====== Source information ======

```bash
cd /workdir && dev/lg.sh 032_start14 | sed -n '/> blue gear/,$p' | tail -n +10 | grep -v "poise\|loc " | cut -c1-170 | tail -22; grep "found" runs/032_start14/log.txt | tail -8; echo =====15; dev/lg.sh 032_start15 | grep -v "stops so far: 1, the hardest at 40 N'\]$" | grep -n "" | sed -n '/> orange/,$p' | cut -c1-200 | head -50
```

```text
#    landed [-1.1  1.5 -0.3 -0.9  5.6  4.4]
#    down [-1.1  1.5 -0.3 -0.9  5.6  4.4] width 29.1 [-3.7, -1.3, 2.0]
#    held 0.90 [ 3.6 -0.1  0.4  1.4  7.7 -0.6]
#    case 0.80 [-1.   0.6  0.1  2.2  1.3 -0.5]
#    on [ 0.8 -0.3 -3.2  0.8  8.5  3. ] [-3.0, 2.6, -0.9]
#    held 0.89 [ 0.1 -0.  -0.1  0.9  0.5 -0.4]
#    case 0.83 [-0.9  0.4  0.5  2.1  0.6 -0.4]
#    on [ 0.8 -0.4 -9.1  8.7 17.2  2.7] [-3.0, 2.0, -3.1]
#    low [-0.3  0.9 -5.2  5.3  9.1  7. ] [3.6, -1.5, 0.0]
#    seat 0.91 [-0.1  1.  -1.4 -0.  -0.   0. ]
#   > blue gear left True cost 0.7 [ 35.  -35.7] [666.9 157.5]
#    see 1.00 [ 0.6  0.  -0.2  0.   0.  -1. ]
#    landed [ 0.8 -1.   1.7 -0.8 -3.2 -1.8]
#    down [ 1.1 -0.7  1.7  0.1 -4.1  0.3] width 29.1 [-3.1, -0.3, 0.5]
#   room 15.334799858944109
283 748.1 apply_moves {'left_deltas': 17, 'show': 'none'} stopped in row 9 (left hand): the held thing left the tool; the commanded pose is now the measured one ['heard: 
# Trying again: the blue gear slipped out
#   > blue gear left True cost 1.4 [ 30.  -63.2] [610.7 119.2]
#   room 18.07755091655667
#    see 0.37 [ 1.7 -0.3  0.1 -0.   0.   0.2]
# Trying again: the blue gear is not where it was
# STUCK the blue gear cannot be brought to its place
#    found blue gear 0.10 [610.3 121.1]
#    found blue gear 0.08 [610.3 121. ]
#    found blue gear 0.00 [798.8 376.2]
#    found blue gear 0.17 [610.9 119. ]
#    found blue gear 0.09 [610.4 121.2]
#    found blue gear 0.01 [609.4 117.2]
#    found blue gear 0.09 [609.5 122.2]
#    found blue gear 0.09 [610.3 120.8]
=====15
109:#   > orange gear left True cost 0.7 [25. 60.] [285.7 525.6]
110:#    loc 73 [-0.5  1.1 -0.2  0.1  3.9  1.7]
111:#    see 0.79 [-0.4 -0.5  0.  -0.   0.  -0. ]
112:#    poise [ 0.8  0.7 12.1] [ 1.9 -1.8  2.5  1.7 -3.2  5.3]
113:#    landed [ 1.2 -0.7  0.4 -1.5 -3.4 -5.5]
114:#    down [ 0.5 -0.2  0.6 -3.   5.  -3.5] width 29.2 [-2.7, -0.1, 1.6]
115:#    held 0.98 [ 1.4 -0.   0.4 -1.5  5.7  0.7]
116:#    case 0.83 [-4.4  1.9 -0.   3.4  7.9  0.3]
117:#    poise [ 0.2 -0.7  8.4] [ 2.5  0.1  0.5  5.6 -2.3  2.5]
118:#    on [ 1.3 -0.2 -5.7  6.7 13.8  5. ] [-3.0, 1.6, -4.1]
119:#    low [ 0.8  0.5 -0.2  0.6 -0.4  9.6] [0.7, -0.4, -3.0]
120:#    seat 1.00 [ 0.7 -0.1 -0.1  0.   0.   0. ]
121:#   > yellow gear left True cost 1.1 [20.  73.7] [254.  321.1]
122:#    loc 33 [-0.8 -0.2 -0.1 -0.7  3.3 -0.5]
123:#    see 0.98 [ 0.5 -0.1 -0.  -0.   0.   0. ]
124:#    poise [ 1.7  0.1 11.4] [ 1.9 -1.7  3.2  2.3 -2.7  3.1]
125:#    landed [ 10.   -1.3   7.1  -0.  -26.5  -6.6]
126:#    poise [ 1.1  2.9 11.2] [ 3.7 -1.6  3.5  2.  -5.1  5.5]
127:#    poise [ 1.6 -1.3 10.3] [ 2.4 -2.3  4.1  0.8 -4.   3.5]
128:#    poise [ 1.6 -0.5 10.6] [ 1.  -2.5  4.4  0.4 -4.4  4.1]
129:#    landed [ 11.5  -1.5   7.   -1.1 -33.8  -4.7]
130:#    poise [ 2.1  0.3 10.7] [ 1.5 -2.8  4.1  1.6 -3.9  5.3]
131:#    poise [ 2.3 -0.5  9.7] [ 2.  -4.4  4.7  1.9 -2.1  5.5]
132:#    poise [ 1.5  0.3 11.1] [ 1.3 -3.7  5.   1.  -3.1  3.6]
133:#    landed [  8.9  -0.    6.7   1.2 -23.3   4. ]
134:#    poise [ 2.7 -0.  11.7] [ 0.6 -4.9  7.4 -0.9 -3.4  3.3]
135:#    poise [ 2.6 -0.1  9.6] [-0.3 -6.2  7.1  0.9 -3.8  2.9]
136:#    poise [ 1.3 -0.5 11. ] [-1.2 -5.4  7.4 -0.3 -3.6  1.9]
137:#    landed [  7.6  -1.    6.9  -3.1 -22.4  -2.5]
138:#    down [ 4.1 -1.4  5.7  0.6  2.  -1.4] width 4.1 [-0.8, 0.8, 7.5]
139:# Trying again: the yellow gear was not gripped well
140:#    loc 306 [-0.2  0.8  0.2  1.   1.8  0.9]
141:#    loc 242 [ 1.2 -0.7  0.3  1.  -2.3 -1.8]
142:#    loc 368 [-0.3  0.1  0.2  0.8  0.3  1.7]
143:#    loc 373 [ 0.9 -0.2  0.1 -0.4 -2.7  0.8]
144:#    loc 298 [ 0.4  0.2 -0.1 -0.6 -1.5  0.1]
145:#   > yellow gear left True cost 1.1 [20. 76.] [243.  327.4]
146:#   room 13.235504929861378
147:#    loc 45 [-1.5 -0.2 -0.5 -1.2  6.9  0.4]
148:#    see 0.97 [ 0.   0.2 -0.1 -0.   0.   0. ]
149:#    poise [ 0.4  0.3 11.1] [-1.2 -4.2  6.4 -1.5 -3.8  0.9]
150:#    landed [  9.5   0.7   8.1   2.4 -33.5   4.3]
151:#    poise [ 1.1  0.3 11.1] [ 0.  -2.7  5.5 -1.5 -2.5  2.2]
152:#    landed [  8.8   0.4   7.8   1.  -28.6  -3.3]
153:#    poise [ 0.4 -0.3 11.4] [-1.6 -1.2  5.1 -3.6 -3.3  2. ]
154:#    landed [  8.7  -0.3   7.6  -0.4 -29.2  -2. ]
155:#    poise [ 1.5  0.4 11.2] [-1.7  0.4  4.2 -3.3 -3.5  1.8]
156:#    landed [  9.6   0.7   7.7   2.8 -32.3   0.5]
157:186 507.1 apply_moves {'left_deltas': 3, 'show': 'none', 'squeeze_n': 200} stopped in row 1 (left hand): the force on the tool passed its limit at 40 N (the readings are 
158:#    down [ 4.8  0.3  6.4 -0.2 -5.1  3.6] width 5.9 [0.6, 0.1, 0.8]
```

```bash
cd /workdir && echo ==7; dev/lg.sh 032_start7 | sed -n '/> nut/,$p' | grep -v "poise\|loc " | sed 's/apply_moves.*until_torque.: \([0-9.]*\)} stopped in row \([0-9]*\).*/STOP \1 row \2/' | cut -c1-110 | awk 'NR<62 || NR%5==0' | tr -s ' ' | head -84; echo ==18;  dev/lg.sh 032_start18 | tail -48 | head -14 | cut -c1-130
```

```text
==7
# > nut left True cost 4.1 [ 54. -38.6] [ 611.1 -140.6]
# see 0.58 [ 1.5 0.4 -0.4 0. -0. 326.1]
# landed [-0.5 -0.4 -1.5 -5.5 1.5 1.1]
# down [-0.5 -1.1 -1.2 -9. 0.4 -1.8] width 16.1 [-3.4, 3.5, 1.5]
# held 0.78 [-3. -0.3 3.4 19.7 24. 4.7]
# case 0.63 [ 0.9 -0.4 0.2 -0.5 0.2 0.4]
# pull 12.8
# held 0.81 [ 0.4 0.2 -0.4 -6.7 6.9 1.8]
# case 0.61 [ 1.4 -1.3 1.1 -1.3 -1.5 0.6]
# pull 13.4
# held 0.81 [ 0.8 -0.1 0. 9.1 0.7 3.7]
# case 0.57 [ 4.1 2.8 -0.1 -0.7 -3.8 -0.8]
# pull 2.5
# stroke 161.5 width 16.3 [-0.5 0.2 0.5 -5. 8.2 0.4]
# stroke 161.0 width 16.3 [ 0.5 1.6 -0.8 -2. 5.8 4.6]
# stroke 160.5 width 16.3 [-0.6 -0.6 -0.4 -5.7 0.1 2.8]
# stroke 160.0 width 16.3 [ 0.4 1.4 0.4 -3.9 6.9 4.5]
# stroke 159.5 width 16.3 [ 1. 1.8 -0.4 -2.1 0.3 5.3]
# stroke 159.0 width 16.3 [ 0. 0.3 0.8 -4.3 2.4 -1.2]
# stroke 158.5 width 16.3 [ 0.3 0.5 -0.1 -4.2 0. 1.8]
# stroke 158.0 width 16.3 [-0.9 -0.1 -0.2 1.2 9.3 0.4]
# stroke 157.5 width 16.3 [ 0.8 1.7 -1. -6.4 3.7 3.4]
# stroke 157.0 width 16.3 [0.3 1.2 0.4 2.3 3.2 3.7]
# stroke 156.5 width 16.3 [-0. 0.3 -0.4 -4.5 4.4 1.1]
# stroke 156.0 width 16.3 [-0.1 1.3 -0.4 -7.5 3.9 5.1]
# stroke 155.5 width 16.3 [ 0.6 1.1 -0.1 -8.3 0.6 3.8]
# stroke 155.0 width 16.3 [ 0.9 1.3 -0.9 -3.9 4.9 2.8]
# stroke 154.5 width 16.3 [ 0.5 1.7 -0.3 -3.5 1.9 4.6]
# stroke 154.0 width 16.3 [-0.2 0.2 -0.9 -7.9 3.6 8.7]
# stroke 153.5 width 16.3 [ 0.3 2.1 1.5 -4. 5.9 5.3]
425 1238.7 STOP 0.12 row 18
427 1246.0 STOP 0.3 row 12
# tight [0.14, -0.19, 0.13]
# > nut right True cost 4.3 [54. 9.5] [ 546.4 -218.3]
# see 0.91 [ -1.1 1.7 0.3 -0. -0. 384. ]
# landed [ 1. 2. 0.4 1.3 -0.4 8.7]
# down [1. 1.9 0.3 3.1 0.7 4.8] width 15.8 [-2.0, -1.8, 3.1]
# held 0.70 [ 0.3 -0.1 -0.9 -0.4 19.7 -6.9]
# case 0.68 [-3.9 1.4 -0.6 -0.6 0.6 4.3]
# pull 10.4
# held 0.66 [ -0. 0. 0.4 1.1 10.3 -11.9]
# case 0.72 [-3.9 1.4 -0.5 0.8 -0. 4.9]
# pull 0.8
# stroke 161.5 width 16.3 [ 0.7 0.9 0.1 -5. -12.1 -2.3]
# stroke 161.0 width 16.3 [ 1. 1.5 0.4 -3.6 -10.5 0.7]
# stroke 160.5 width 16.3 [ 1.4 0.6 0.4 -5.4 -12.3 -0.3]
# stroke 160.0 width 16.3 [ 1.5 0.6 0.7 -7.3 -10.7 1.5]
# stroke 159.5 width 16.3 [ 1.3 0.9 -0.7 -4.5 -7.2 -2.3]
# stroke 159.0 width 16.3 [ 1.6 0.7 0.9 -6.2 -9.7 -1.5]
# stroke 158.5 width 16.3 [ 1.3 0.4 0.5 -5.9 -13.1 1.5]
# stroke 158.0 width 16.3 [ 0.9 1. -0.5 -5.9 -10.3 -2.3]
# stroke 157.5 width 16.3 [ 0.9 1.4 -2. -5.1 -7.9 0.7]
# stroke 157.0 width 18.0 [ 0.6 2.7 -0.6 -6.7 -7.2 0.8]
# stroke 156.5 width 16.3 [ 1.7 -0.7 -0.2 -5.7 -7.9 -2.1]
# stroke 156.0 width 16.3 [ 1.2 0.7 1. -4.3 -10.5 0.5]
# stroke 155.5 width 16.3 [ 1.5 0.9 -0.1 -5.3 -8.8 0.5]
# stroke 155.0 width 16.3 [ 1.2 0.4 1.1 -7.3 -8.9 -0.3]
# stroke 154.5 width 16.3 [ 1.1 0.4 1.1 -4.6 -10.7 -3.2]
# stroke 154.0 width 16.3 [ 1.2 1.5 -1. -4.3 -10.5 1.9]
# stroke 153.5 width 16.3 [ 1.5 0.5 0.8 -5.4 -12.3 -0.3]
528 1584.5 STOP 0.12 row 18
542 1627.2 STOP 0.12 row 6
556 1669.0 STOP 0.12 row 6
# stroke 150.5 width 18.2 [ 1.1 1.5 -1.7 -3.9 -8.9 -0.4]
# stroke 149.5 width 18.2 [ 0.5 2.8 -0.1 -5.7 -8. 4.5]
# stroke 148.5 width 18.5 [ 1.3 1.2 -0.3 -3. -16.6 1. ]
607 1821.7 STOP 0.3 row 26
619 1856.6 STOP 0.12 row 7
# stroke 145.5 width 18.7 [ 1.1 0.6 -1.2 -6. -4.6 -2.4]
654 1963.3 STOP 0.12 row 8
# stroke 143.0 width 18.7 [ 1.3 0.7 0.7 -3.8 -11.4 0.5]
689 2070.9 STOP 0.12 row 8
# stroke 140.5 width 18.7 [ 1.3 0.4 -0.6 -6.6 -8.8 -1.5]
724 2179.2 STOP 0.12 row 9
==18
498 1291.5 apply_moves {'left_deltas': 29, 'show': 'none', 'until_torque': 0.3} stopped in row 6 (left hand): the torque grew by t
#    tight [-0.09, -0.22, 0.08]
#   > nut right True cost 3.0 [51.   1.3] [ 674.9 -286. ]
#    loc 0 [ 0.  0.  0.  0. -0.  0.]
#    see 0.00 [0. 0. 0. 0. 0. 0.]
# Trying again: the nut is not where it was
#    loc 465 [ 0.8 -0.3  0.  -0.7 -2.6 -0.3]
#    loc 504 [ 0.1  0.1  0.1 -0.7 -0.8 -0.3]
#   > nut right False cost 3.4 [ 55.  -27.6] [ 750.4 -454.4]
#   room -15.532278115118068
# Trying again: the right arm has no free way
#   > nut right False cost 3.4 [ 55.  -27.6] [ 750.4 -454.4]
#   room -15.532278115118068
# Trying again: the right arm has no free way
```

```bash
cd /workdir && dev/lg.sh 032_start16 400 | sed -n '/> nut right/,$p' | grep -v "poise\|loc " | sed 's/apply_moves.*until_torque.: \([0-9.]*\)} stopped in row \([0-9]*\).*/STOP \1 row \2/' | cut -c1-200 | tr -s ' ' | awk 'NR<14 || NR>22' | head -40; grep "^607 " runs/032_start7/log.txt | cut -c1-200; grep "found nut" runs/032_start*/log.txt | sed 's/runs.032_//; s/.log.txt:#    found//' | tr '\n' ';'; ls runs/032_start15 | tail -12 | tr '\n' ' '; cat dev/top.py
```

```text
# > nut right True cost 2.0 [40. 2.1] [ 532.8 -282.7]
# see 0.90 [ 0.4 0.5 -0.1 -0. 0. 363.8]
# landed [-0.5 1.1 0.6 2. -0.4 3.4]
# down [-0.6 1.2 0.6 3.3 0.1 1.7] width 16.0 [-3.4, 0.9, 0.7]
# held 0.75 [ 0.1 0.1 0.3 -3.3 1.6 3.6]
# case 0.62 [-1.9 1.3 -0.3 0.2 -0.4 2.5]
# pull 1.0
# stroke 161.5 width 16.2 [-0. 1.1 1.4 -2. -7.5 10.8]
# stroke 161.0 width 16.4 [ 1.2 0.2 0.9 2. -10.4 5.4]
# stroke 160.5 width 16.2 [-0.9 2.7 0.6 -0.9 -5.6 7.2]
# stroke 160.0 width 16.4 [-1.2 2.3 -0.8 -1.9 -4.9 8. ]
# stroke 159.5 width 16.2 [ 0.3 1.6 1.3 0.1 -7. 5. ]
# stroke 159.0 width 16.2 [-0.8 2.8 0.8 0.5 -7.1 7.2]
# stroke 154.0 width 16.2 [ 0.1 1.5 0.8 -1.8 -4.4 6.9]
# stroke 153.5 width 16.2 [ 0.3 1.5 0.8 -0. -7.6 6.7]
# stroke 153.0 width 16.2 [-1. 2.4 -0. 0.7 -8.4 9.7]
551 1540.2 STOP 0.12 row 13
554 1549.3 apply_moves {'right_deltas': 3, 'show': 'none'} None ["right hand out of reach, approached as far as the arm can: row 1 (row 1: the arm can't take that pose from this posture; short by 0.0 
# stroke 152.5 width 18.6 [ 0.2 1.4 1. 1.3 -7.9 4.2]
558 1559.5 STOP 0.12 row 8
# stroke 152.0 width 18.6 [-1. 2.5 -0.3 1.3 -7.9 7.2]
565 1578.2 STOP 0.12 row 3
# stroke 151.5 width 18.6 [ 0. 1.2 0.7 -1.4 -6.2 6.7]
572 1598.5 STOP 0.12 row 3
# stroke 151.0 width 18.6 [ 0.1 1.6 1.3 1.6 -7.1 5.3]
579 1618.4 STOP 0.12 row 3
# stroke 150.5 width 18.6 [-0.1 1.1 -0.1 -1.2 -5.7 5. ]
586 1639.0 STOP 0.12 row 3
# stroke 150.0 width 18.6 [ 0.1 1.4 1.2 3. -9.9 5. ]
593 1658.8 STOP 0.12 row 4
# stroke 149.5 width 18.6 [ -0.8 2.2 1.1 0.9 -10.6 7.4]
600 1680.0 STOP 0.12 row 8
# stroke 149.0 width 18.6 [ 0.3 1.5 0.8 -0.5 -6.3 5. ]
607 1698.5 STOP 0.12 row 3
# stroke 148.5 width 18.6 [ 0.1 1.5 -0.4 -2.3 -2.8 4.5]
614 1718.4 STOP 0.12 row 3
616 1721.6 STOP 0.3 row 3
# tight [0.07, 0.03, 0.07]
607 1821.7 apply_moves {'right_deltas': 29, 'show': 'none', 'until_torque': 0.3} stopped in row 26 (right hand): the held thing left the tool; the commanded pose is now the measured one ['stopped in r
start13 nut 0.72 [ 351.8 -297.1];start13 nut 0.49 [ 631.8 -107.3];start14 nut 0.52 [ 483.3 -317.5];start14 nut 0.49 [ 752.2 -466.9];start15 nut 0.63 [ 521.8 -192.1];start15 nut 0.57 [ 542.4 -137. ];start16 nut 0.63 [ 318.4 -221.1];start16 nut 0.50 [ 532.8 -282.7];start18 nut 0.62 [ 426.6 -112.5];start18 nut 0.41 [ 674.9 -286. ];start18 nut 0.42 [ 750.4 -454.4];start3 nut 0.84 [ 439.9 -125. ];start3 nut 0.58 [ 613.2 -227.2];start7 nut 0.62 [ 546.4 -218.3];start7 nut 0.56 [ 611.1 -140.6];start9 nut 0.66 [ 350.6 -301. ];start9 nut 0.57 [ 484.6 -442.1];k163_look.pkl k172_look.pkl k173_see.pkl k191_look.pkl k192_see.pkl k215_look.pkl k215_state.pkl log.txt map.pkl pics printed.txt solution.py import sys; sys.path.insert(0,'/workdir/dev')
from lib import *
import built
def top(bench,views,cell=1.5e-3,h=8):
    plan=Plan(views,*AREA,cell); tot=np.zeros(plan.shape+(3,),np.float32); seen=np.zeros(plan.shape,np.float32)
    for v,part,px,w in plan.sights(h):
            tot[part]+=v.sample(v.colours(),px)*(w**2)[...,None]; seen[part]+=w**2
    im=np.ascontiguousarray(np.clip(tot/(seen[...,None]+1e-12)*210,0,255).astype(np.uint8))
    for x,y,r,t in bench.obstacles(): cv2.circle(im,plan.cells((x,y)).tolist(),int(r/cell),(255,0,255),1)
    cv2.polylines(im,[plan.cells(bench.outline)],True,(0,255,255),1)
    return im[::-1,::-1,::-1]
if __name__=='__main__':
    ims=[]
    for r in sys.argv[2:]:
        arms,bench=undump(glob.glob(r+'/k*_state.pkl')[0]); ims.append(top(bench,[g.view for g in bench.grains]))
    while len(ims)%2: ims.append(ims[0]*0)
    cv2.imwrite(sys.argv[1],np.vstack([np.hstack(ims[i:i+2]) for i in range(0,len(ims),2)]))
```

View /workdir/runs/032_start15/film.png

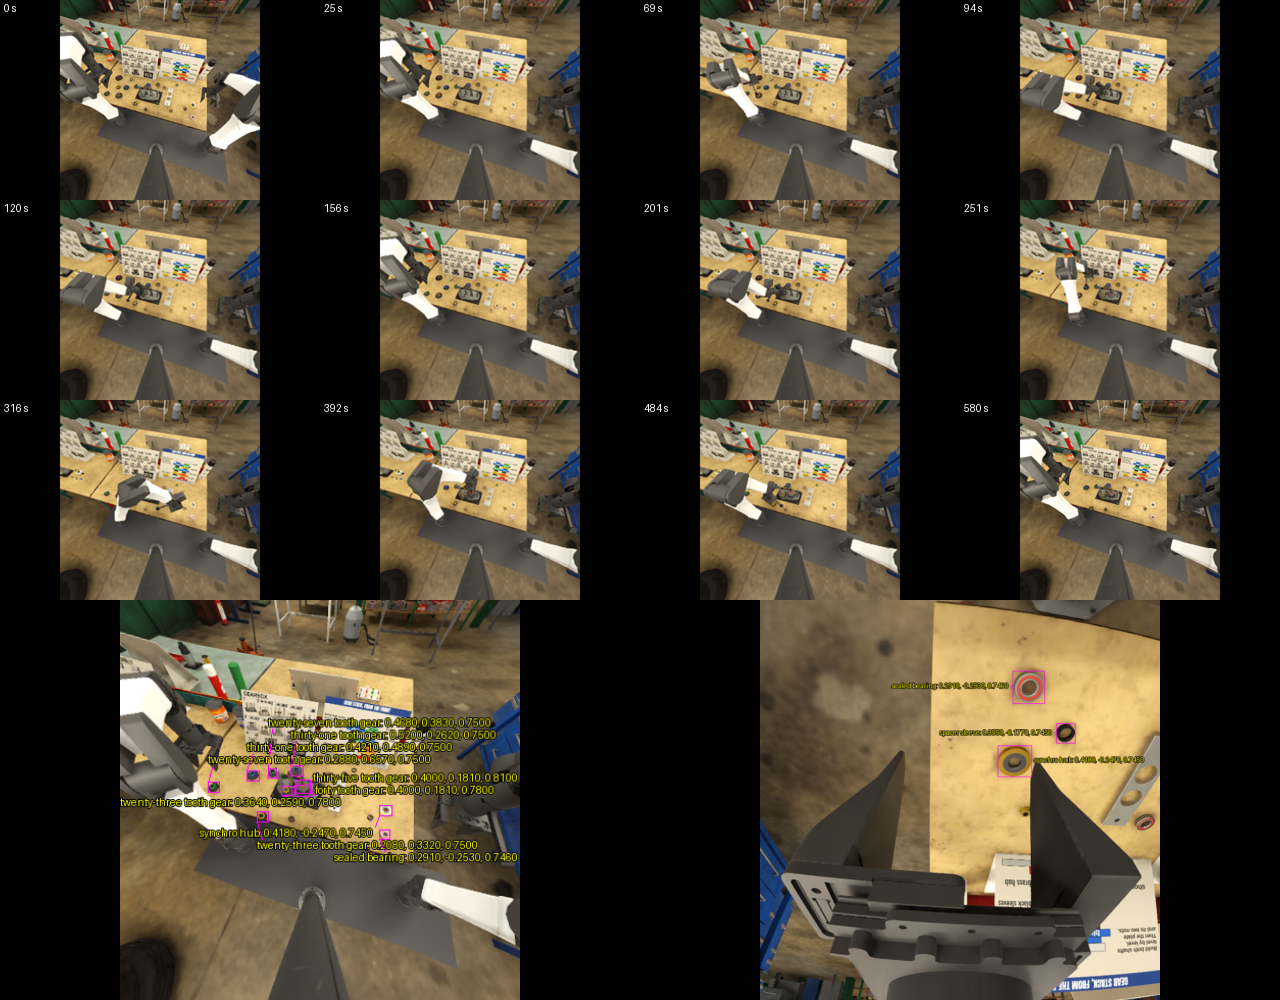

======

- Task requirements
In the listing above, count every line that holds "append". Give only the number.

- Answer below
2